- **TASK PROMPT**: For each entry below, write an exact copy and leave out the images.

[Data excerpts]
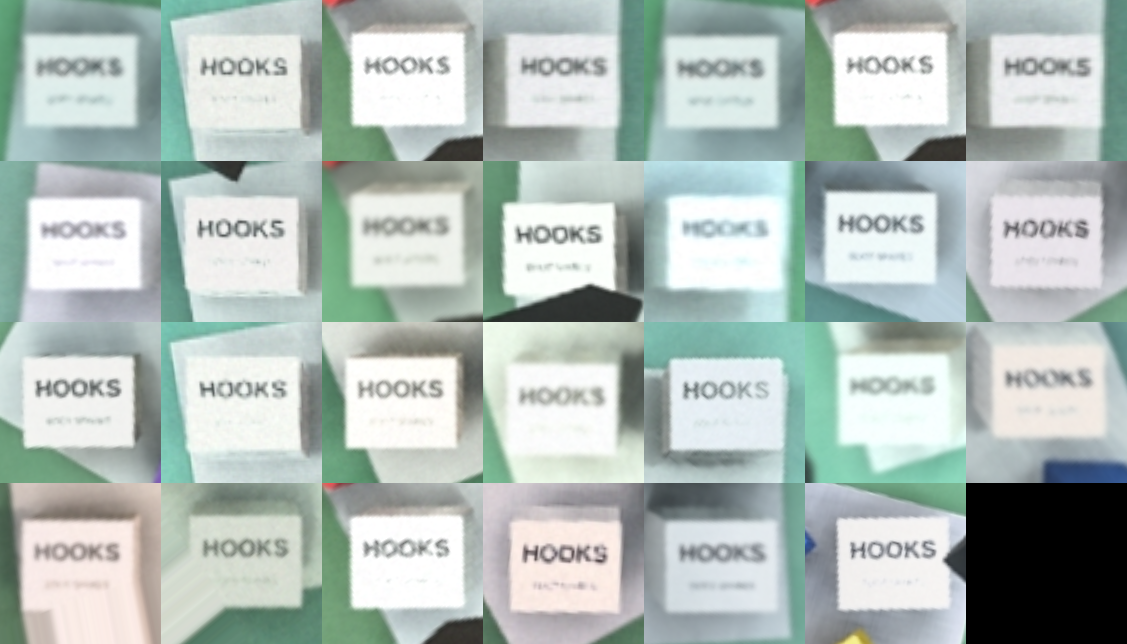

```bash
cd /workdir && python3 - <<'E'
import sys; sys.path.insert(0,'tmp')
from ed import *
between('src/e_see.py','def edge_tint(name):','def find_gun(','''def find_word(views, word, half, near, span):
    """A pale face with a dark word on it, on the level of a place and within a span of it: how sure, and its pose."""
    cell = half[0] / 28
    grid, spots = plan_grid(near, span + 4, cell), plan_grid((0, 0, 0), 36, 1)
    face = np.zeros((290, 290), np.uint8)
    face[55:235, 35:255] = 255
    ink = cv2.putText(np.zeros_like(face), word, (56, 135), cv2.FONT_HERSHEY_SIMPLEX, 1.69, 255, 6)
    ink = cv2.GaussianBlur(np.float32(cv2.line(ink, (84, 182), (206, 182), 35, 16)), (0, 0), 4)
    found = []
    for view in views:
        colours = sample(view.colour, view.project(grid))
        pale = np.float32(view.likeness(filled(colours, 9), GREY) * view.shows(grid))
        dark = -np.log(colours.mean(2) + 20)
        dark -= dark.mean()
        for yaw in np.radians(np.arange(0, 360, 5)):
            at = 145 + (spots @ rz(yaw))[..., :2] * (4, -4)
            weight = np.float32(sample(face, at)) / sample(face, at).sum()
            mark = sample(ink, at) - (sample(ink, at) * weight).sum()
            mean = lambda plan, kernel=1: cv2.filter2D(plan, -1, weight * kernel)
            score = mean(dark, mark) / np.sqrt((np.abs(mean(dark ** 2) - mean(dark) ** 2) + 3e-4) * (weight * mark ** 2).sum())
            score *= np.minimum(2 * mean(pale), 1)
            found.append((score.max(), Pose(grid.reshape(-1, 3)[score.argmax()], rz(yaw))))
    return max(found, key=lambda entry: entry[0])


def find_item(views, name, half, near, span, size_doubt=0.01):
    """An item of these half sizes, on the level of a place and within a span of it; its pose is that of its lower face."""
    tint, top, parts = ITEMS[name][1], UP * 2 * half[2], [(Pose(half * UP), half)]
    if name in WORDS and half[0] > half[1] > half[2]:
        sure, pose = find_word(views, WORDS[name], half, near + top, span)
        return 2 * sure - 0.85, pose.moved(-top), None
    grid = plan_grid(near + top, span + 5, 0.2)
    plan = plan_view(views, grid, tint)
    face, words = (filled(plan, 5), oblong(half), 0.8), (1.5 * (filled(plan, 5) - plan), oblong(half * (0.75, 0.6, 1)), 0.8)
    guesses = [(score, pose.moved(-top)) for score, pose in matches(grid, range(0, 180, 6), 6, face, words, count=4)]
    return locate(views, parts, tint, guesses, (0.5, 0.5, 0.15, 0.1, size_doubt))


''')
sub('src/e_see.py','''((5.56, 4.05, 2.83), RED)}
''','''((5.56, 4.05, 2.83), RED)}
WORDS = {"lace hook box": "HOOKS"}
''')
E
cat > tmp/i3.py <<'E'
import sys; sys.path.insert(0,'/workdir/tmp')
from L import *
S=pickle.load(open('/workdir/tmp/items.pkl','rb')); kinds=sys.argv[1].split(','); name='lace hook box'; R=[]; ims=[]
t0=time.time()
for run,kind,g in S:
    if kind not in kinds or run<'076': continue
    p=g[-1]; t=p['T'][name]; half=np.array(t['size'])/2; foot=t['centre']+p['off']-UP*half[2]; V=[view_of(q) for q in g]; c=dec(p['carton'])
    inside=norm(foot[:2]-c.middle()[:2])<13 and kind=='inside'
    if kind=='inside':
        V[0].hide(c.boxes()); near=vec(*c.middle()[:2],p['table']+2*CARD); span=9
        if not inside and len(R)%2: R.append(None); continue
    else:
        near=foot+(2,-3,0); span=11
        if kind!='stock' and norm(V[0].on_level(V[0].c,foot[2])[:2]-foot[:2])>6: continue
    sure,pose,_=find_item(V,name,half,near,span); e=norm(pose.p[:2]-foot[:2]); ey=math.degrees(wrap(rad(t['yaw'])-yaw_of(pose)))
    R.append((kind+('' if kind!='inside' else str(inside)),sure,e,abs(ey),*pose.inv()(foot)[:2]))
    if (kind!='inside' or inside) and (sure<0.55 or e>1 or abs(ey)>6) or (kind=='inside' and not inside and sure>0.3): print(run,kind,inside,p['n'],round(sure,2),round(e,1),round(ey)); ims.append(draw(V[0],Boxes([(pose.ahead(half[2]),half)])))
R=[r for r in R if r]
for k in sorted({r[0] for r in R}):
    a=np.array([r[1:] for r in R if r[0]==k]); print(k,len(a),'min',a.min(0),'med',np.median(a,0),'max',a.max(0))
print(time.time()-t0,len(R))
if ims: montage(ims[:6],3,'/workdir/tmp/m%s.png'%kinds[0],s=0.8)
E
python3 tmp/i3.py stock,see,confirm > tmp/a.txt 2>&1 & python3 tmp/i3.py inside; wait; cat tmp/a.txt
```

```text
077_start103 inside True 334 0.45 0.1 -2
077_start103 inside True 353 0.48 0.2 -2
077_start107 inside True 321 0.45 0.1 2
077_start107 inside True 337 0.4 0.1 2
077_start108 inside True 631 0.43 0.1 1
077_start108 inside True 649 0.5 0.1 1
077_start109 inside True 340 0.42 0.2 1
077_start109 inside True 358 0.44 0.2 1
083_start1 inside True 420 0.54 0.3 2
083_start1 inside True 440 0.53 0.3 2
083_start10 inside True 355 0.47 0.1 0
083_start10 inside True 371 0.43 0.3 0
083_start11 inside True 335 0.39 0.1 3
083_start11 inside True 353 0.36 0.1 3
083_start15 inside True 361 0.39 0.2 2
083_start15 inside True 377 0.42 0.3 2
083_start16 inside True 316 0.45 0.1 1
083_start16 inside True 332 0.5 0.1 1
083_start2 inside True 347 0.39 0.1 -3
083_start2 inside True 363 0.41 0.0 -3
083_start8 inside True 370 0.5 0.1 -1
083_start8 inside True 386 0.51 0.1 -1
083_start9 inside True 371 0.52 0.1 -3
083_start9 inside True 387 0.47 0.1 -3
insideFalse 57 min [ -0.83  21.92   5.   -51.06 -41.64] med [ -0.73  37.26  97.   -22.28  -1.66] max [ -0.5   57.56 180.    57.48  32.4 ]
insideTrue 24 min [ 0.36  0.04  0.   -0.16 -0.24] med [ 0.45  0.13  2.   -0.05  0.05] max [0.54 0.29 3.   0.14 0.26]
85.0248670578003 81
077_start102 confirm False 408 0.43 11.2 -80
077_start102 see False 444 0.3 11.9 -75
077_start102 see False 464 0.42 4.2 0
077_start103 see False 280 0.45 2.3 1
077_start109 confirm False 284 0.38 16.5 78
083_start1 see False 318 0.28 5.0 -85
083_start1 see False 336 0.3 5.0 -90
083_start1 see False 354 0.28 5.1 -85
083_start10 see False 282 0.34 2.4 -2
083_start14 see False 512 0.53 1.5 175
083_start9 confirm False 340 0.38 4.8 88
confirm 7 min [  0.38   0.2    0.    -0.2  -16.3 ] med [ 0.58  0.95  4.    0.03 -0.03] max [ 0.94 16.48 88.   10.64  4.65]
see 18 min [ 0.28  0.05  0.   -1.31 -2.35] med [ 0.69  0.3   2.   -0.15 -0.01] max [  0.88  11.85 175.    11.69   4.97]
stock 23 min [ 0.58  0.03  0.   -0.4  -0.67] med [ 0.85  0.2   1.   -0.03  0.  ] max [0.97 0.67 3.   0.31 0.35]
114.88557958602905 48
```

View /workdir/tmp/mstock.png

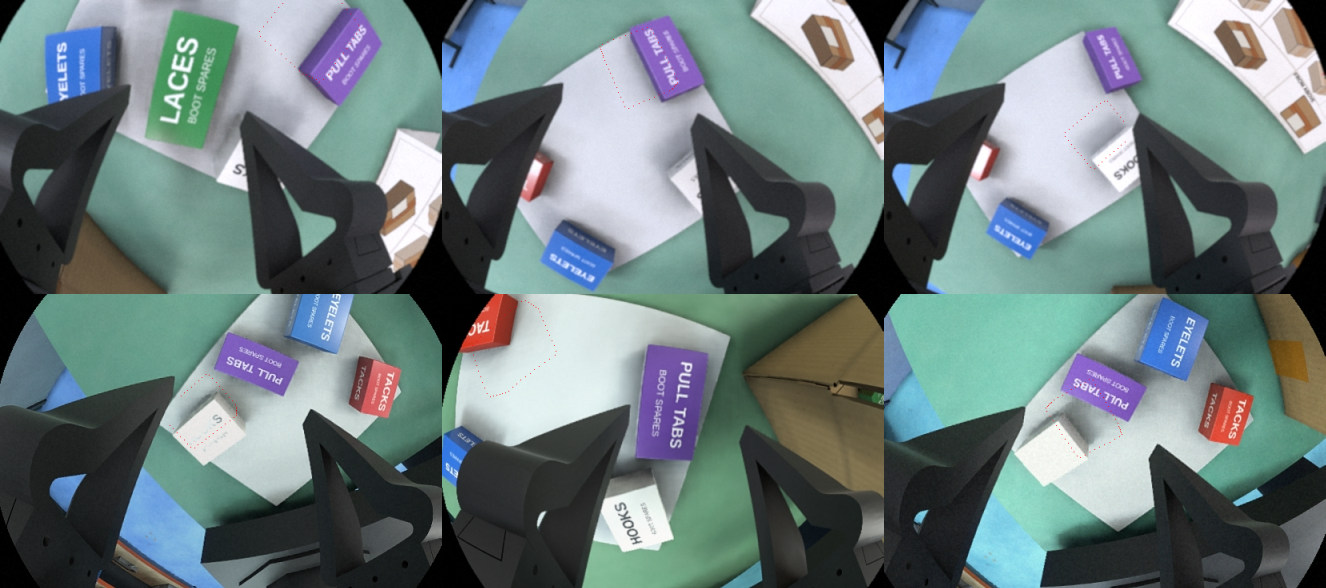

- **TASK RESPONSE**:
```bash
cd /workdir && python3 - <<'E'
import sys; sys.path.insert(0,'tmp')
from ed import *
between('src/e_see.py','def edge_tint(name):','def find_gun(','''def find_word(views, word, half, near, span):
    """A pale face with a dark word on it, on the level of a place and within a span of it: how sure, and its pose."""
    cell = half[0] / 28
    grid, spots = plan_grid(near, span + 4, cell), plan_grid((0, 0, 0), 36, 1)
    face = np.zeros((290, 290), np.uint8)
    face[55:235, 35:255] = 255
    ink = cv2.putText(np.zeros_like(face), word, (56, 135), cv2.FONT_HERSHEY_SIMPLEX, 1.69, 255, 6)
    ink = cv2.GaussianBlur(np.float32(cv2.line(ink, (84, 182), (206, 182), 35, 16)), (0, 0), 4)
    found = []
    for view in views:
        colours = sample(view.colour, view.project(grid))
        pale = np.float32(view.likeness(filled(colours, 9), GREY) * view.shows(grid))
        dark = -np.log(colours.mean(2) + 20)
        dark -= dark.mean()
        for yaw in np.radians(np.arange(0, 360, 5)):
            at = 145 + (spots @ rz(yaw))[..., :2] * (4, -4)
            weight = np.float32(sample(face, at)) / sample(face, at).sum()
            mark = sample(ink, at) - (sample(ink, at) * weight).sum()
            mean = lambda plan, kernel=1: cv2.filter2D(plan, -1, weight * kernel)
            score = mean(dark, mark) / np.sqrt((np.abs(mean(dark ** 2) - mean(dark) ** 2) + 3e-4) * (weight * mark ** 2).sum())
            score *= np.minimum(2 * mean(pale), 1)
            found.append((score.max(), Pose(grid.reshape(-1, 3)[score.argmax()], rz(yaw))))
    return max(found, key=lambda entry: entry[0])


def find_item(views, name, half, near, span, size_doubt=0.01):
    """An item of these half sizes, on the level of a place and within a span of it; its pose is that of its lower face."""
    tint, top, parts = ITEMS[name][1], UP * 2 * half[2], [(Pose(half * UP), half)]
    if name in WORDS and half[0] > half[1] > half[2]:
        sure, pose = find_word(views, WORDS[name], half, near + top, span)
        return 2 * sure - 0.85, pose.moved(-top), None
    grid = plan_grid(near + top, span + 5, 0.2)
    plan = plan_view(views, grid, tint)
    face, words = (filled(plan, 5), oblong(half), 0.8), (1.5 * (filled(plan, 5) - plan), oblong(half * (0.75, 0.6, 1)), 0.8)
    guesses = [(score, pose.moved(-top)) for score, pose in matches(grid, range(0, 180, 6), 6, face, words, count=4)]
    return locate(views, parts, tint, guesses, (0.5, 0.5, 0.15, 0.1, size_doubt))


''')
sub('src/e_see.py','''((5.56, 4.05, 2.83), RED)}
''','''((5.56, 4.05, 2.83), RED)}
WORDS = {"lace hook box": "HOOKS"}
''')
E
cat > tmp/i3.py <<'E'
import sys; sys.path.insert(0,'/workdir/tmp')
from L import *
S=pickle.load(open('/workdir/tmp/items.pkl','rb')); kinds=sys.argv[1].split(','); name='lace hook box'; R=[]; ims=[]
t0=time.time()
for run,kind,g in S:
    if kind not in kinds or run<'076': continue
    p=g[-1]; t=p['T'][name]; half=np.array(t['size'])/2; foot=t['centre']+p['off']-UP*half[2]; V=[view_of(q) for q in g]; c=dec(p['carton'])
    inside=norm(foot[:2]-c.middle()[:2])<13 and kind=='inside'
    if kind=='inside':
        V[0].hide(c.boxes()); near=vec(*c.middle()[:2],p['table']+2*CARD); span=9
        if not inside and len(R)%2: R.append(None); continue
    else:
        near=foot+(2,-3,0); span=11
        if kind!='stock' and norm(V[0].on_level(V[0].c,foot[2])[:2]-foot[:2])>6: continue
    sure,pose,_=find_item(V,name,half,near,span); e=norm(pose.p[:2]-foot[:2]); ey=math.degrees(wrap(rad(t['yaw'])-yaw_of(pose)))
    R.append((kind+('' if kind!='inside' else str(inside)),sure,e,abs(ey),*pose.inv()(foot)[:2]))
    if (kind!='inside' or inside) and (sure<0.55 or e>1 or abs(ey)>6) or (kind=='inside' and not inside and sure>0.3): print(run,kind,inside,p['n'],round(sure,2),round(e,1),round(ey)); ims.append(draw(V[0],Boxes([(pose.ahead(half[2]),half)])))
R=[r for r in R if r]
for k in sorted({r[0] for r in R}):
    a=np.array([r[1:] for r in R if r[0]==k]); print(k,len(a),'min',a.min(0),'med',np.median(a,0),'max',a.max(0))
print(time.time()-t0,len(R))
if ims: montage(ims[:6],3,'/workdir/tmp/m%s.png'%kinds[0],s=0.8)
E
python3 tmp/i3.py stock,see,confirm > tmp/a.txt 2>&1 & python3 tmp/i3.py inside; wait; cat tmp/a.txt
```

```text
077_start103 inside True 334 0.45 0.1 -2
077_start103 inside True 353 0.48 0.2 -2
077_start107 inside True 321 0.45 0.1 2
077_start107 inside True 337 0.4 0.1 2
077_start108 inside True 631 0.43 0.1 1
077_start108 inside True 649 0.5 0.1 1
077_start109 inside True 340 0.42 0.2 1
077_start109 inside True 358 0.44 0.2 1
083_start1 inside True 420 0.54 0.3 2
083_start1 inside True 440 0.53 0.3 2
083_start10 inside True 355 0.47 0.1 0
083_start10 inside True 371 0.43 0.3 0
083_start11 inside True 335 0.39 0.1 3
083_start11 inside True 353 0.36 0.1 3
083_start15 inside True 361 0.39 0.2 2
083_start15 inside True 377 0.42 0.3 2
083_start16 inside True 316 0.45 0.1 1
083_start16 inside True 332 0.5 0.1 1
083_start2 inside True 347 0.39 0.1 -3
083_start2 inside True 363 0.41 0.0 -3
083_start8 inside True 370 0.5 0.1 -1
083_start8 inside True 386 0.51 0.1 -1
083_start9 inside True 371 0.52 0.1 -3
083_start9 inside True 387 0.47 0.1 -3
insideFalse 57 min [ -0.83  21.92   5.   -51.06 -41.64] med [ -0.73  37.26  97.   -22.28  -1.66] max [ -0.5   57.56 180.    57.48  32.4 ]
insideTrue 24 min [ 0.36  0.04  0.   -0.16 -0.24] med [ 0.45  0.13  2.   -0.05  0.05] max [0.54 0.29 3.   0.14 0.26]
85.0248670578003 81
077_start102 confirm False 408 0.43 11.2 -80
077_start102 see False 444 0.3 11.9 -75
077_start102 see False 464 0.42 4.2 0
077_start103 see False 280 0.45 2.3 1
077_start109 confirm False 284 0.38 16.5 78
083_start1 see False 318 0.28 5.0 -85
083_start1 see False 336 0.3 5.0 -90
083_start1 see False 354 0.28 5.1 -85
083_start10 see False 282 0.34 2.4 -2
083_start14 see False 512 0.53 1.5 175
083_start9 confirm False 340 0.38 4.8 88
confirm 7 min [  0.38   0.2    0.    -0.2  -16.3 ] med [ 0.58  0.95  4.    0.03 -0.03] max [ 0.94 16.48 88.   10.64  4.65]
see 18 min [ 0.28  0.05  0.   -1.31 -2.35] med [ 0.69  0.3   2.   -0.15 -0.01] max [  0.88  11.85 175.    11.69   4.97]
stock 23 min [ 0.58  0.03  0.   -0.4  -0.67] med [ 0.85  0.2   1.   -0.03  0.  ] max [0.97 0.67 3.   0.31 0.35]
114.88557958602905 48
```

View /workdir/tmp/mstock.png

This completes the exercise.